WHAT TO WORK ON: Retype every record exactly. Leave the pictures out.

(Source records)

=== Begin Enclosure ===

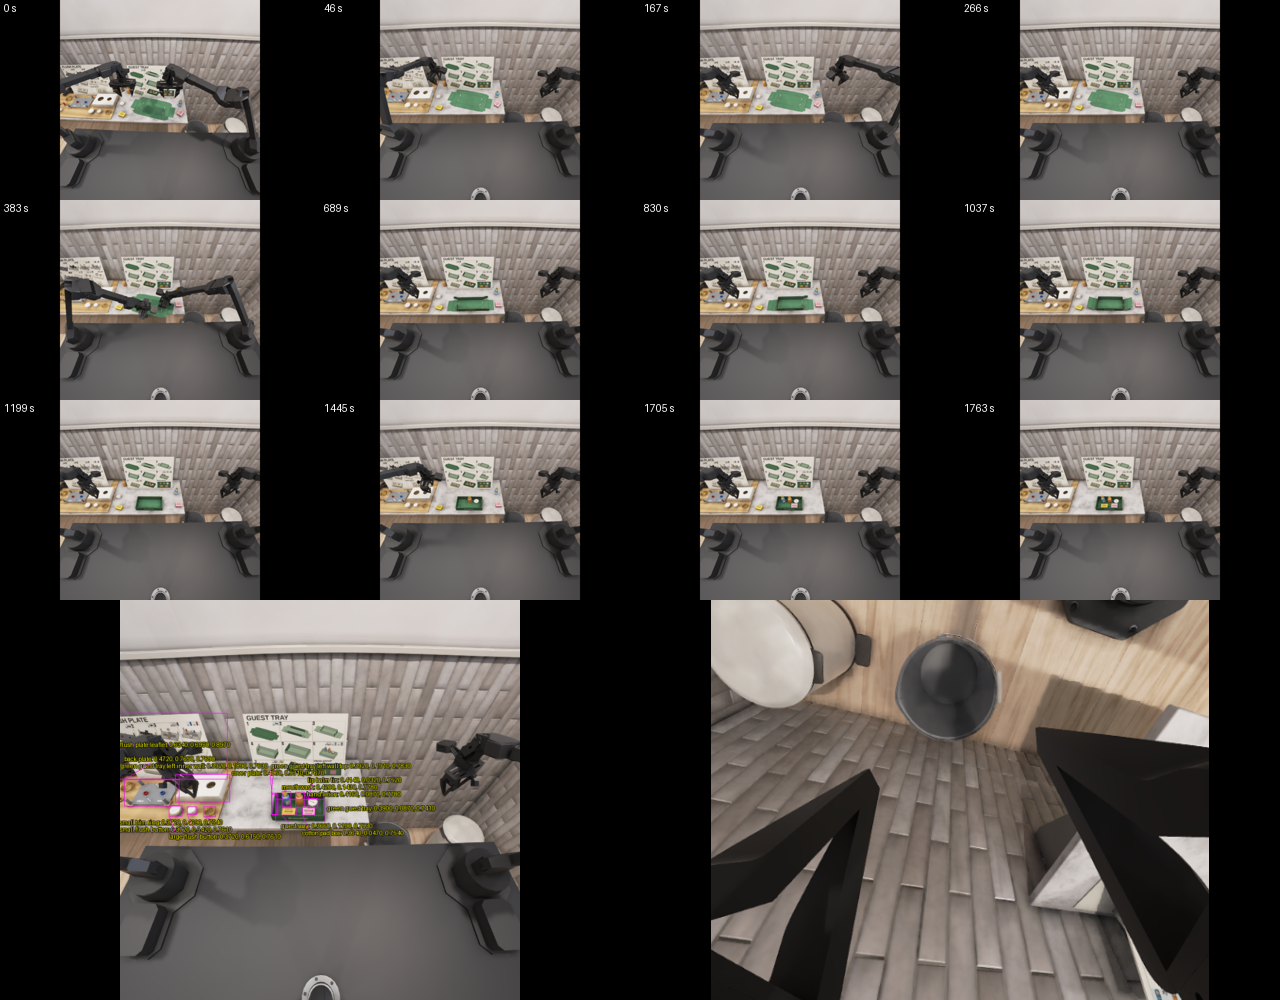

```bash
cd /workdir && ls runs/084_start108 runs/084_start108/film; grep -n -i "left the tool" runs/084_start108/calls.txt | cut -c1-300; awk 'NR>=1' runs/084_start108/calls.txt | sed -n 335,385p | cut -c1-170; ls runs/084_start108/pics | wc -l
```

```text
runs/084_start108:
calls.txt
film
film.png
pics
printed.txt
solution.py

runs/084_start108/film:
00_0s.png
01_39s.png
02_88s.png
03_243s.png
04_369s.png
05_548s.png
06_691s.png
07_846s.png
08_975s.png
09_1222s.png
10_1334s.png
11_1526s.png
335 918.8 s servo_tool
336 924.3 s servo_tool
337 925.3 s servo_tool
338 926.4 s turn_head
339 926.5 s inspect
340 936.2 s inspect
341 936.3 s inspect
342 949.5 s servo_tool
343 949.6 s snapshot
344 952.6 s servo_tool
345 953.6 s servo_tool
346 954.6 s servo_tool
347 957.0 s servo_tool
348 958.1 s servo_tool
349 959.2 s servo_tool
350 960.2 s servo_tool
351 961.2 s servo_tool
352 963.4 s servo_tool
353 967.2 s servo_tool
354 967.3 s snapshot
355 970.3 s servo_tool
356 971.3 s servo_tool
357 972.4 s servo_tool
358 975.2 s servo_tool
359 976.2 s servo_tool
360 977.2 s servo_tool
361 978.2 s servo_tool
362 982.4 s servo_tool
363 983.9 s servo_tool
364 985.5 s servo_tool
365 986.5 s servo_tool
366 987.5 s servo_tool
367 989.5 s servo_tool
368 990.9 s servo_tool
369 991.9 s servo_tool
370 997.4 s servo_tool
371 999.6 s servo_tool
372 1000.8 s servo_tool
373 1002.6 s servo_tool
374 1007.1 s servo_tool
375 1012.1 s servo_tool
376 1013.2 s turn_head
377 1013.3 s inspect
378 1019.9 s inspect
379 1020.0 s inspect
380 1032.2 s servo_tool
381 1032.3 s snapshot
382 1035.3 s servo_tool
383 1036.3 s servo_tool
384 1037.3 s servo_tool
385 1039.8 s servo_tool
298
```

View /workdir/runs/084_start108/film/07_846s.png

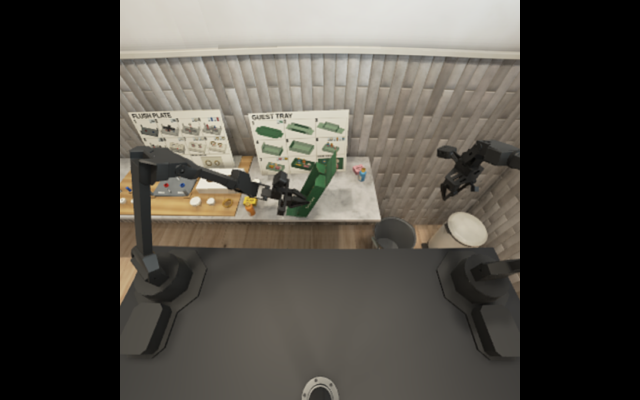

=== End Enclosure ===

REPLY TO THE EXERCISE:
```bash
cd /workdir && ls runs/084_start108 runs/084_start108/film; grep -n -i "left the tool" runs/084_start108/calls.txt | cut -c1-300; awk 'NR>=1' runs/084_start108/calls.txt | sed -n 335,385p | cut -c1-170; ls runs/084_start108/pics | wc -l
```

```text
runs/084_start108:
calls.txt
film
film.png
pics
printed.txt
solution.py

runs/084_start108/film:
00_0s.png
01_39s.png
02_88s.png
03_243s.png
04_369s.png
05_548s.png
06_691s.png
07_846s.png
08_975s.png
09_1222s.png
10_1334s.png
11_1526s.png
335 918.8 s servo_tool
336 924.3 s servo_tool
337 925.3 s servo_tool
338 926.4 s turn_head
339 926.5 s inspect
340 936.2 s inspect
341 936.3 s inspect
342 949.5 s servo_tool
343 949.6 s snapshot
344 952.6 s servo_tool
345 953.6 s servo_tool
346 954.6 s servo_tool
347 957.0 s servo_tool
348 958.1 s servo_tool
349 959.2 s servo_tool
350 960.2 s servo_tool
351 961.2 s servo_tool
352 963.4 s servo_tool
353 967.2 s servo_tool
354 967.3 s snapshot
355 970.3 s servo_tool
356 971.3 s servo_tool
357 972.4 s servo_tool
358 975.2 s servo_tool
359 976.2 s servo_tool
360 977.2 s servo_tool
361 978.2 s servo_tool
362 982.4 s servo_tool
363 983.9 s servo_tool
364 985.5 s servo_tool
365 986.5 s servo_tool
366 987.5 s servo_tool
367 989.5 s servo_tool
368 990.9 s servo_tool
369 991.9 s servo_tool
370 997.4 s servo_tool
371 999.6 s servo_tool
372 1000.8 s servo_tool
373 1002.6 s servo_tool
374 1007.1 s servo_tool
375 1012.1 s servo_tool
376 1013.2 s turn_head
377 1013.3 s inspect
378 1019.9 s inspect
379 1020.0 s inspect
380 1032.2 s servo_tool
381 1032.3 s snapshot
382 1035.3 s servo_tool
383 1036.3 s servo_tool
384 1037.3 s servo_tool
385 1039.8 s servo_tool
298
```

View /workdir/runs/084_start108/film/07_846s.png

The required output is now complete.